Jemaat “Kapal Selam”, wuaaa....apa-an itu? Macam-macam saja istilahnya. Di kamis gerajawi tak ada istilah apalagi defisini itu. Ada-ada saja nich.
Mencermati hari raya umat Kristiani sebutlah Jumat Agung, Paskah, Natal, ada fenomena menarik. Gereja selalu penuh jemaat. Bludak.....!!! kondisi ini seakan sudah menjadi tradisi, kebiasaan setiap tahun khususnya memasuki hari raya tersebut.
Rasanya kondisi yang mem-bludak tersebut hampir di setiap gereja yang menyelenggaran ibadah Natal, Jumat Agung, maupun Paskah. Seakan sudah sama-sama maklum. Pengurus gereja ektra kegiatan menyiapkan tenda dan ekstra bangku sampai di pekarangan gereja. Sesuatu yang tidak perlu dilakukan jika ibadah biasa di hari Minggu misalnya. Demi keamanaan perlu mendatangan ekstra tenaga keamanan, entah itu satpam setempat, hansip, bahkan pihak kepolisian. Sesuatu yang jarang jika ibadah "biasa".
Meski ter-ucap keluhan secara diam-diam. Agar dapat tempat duduk butuh persiapan datang sejam bahkan 2 jam sebelum ibadah di mulai. Selesai ibadah mau keluar aja butuh antri 1 jam. Belum lagi waktu yang dibutuhkan untuk lepas dari jeratan parkir kendaraan bagi yang membawa kendaraan pribadi. Jalan di sekitar pun terkena imbas. Muaceett.....

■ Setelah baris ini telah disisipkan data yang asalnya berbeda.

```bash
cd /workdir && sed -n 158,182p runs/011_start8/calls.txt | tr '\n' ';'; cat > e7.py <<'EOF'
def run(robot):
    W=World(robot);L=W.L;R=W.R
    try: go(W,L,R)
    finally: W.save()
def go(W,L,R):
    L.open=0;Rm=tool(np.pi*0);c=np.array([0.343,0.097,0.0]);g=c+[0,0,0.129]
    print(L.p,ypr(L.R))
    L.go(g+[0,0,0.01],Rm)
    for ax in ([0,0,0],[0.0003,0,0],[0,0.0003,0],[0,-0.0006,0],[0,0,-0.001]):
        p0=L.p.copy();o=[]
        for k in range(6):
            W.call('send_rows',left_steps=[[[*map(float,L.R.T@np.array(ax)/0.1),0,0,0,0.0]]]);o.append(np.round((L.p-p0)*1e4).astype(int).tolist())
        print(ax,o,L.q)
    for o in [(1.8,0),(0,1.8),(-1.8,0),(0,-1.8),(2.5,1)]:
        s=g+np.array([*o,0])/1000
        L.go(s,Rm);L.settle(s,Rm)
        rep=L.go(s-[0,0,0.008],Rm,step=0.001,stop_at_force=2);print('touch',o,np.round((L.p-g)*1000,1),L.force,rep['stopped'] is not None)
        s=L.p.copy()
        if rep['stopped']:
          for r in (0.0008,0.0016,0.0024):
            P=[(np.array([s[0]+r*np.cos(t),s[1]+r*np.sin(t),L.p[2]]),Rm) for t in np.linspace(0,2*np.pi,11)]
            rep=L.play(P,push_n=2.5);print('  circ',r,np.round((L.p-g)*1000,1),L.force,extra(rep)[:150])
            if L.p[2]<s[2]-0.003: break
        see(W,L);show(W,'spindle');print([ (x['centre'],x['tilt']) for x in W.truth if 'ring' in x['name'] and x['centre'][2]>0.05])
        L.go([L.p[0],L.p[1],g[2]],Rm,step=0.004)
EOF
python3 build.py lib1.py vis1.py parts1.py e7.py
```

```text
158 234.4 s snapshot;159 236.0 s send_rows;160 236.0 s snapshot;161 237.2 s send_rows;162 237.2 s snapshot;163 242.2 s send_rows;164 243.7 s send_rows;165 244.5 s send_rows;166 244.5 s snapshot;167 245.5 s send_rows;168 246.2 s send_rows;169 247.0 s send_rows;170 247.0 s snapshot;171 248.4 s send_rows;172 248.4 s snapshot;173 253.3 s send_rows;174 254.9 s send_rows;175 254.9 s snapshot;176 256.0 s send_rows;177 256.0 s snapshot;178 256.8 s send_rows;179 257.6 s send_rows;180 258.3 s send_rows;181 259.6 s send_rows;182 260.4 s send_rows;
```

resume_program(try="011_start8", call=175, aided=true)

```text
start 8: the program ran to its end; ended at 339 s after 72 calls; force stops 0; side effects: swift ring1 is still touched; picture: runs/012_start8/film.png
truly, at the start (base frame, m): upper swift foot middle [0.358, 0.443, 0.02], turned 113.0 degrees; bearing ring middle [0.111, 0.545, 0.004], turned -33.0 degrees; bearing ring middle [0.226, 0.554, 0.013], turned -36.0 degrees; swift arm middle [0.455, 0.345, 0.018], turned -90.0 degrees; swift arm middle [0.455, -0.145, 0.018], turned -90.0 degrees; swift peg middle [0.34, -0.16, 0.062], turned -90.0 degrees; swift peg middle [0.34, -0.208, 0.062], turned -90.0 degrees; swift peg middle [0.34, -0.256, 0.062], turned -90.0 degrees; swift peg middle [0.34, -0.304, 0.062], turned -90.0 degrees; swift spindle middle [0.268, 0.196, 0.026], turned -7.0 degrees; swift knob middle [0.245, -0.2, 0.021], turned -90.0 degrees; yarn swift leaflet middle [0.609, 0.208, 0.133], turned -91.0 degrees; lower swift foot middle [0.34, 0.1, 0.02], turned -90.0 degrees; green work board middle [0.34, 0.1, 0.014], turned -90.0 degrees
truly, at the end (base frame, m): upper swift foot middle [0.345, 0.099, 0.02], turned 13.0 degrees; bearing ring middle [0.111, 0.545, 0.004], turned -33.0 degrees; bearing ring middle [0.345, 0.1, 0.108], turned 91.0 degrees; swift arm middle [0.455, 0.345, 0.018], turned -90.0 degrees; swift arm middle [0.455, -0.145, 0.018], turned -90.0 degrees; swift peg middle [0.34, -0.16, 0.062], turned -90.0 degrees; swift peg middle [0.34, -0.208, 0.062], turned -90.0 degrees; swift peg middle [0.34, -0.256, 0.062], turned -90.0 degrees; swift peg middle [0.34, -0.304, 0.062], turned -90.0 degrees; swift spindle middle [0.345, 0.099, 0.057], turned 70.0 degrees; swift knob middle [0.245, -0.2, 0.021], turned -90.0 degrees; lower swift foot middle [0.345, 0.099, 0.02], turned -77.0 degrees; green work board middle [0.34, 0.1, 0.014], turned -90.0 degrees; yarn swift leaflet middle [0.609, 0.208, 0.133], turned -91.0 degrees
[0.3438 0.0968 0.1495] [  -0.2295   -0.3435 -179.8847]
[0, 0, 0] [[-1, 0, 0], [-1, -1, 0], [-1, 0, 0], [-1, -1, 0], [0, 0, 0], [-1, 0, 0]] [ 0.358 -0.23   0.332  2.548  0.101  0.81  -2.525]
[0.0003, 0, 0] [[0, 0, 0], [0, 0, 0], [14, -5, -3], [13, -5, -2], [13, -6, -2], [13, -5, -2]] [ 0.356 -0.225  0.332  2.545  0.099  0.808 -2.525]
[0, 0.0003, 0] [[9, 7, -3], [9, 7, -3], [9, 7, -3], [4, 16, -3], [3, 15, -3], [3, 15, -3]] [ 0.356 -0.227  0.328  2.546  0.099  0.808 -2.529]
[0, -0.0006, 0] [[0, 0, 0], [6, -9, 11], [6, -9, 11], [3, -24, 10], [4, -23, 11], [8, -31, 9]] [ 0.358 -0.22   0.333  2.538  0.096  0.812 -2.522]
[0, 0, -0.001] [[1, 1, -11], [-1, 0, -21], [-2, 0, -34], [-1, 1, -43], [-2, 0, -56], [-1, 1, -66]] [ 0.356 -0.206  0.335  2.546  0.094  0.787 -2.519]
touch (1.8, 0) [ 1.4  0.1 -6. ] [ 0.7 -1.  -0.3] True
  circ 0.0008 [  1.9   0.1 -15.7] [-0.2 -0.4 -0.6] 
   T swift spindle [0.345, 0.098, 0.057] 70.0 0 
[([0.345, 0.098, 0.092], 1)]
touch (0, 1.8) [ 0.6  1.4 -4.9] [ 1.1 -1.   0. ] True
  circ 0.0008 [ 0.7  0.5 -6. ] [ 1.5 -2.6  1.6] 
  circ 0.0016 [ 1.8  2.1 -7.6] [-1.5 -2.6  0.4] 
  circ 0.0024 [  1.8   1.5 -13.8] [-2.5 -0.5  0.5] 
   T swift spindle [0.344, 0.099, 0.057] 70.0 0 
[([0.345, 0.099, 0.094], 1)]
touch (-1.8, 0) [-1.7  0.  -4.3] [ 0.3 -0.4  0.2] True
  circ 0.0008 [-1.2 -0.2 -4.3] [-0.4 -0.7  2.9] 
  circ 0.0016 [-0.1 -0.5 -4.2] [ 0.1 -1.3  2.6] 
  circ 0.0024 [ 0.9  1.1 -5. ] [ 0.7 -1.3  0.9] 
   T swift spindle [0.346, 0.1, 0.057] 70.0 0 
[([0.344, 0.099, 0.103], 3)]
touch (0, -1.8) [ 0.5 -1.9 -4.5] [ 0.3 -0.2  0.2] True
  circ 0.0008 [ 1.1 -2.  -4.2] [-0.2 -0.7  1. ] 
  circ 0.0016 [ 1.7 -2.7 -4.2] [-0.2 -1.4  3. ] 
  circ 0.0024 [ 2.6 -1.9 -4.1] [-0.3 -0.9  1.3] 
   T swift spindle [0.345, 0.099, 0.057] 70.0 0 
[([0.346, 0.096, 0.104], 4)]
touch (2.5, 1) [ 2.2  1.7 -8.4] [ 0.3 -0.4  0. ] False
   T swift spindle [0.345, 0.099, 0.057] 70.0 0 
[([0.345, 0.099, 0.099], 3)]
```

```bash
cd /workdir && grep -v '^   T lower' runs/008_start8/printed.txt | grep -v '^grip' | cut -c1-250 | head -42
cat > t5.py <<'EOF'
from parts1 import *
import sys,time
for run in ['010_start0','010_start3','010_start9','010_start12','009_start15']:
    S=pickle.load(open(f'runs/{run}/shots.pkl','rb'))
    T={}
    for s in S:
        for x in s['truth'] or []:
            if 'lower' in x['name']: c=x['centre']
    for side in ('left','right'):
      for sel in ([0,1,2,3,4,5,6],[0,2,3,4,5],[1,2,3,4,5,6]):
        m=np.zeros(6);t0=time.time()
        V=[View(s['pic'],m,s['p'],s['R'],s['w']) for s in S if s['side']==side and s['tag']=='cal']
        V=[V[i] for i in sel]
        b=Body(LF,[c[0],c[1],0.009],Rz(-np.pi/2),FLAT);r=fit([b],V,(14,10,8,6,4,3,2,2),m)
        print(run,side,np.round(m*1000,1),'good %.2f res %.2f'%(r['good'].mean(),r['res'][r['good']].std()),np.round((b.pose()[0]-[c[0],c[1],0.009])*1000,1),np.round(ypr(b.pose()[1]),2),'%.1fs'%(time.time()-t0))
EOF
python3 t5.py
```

Karena semua ini bagian dalam ibadah hari besar komplain pun harus di tahan. Kemacetan pun di maklumi. Khan ngga sering-sering, Cuma setahun sekali. Pun ada komplain secara terbuka di anggap tabu. Karena semuanya dalam rangka ibadah. Urusannya sama yang DI ATAS.
Padahal ibadah “biasa” ngga begitu. Maksudnya ya ibadah hari Minggu di luar Natal, Jumat Agung, Paskah, yang di adakan setiap gereja. Kalau bukan dalam rangka peringatan Natal, Jumat Agung, Paskah, tidak se-bludak seperti ini. Contoh di gereja tempat saya biasa ber-ibadah, ibadah “biasa” rata-rata yang hadir sekitar 300 jemaat. Khusus untuk hari raya tesebut bisa mencapai 1000 jemat sekali ibadah.
Kog bisa ya bisa sampai bludak begitu?
Jawabannya sederhana aja, Natal, Jumat Agung, Paskah, adalah ibadah yang sangat istimewa. Bukankah jemaat Kristiani baik Katholik maupun Protestan sudah memahami ke-istimewa-an ibadah tersebut. Pemerintah juga memberikan perhatian dengan menjadikan hari libur.
Karena ibadah yang istimewa maka ritual ibadah pun di buat secara istimewa juga. Kalau ibadah “biasa” tidak perlu ada fragmen atau drama, kali ini harus ada. Jika ibadah “biasa” prosesi memulai ibadah sederhana. Cukup pendeta dan pengurus berjalan dari pintu masuk menuju mimbar di iring-i permainan organ. Karena ibadah istimewa, prosesi di buat lain dari yang lain. Misalnya ada arak-arak-anjalan Salib oleh pemuda gereja di ibadah Jumat Agung. Intinya meski sudah dilakukan secara sederhana tetap di buat lebih semarak di banding ibadah “biasa”.
Fenomena yang tidak bisa di sangkal adalah kehadiran Jemaat “Kapal Selam” itu tadi. Lagi-lagi pertanyaannya, apa-an sich itu? Siapa? Jawabannya adalah jemaat yang muncul yang ibadah hanya hari-hari tertentu seperti Natal, Jumat Agung, Paskah. Di luar ibadah tersebut mereka tidak muncul alias tidak ibadah. Istilahnya, muncul lalu tenggelam lagi. Ilustrasinya persis seperti kapal selam.
Dengan alasan kesibukan, capek kerja, kepingin istirahat, atau bahkan malas, ibadah biasa tiap hari Minggu tidak perlu datang. Tapi khusus Natal, Jumat Agung, Paskah, WAJIB hadir sesibuk apa-pun. Males ibadah harus di tunda dulu demi ibadah hari besar yang cuma setahun sekaliI. baratnya dalam setahun ada 52 hari Minggu, ya cukup datang 3 kali saja dech.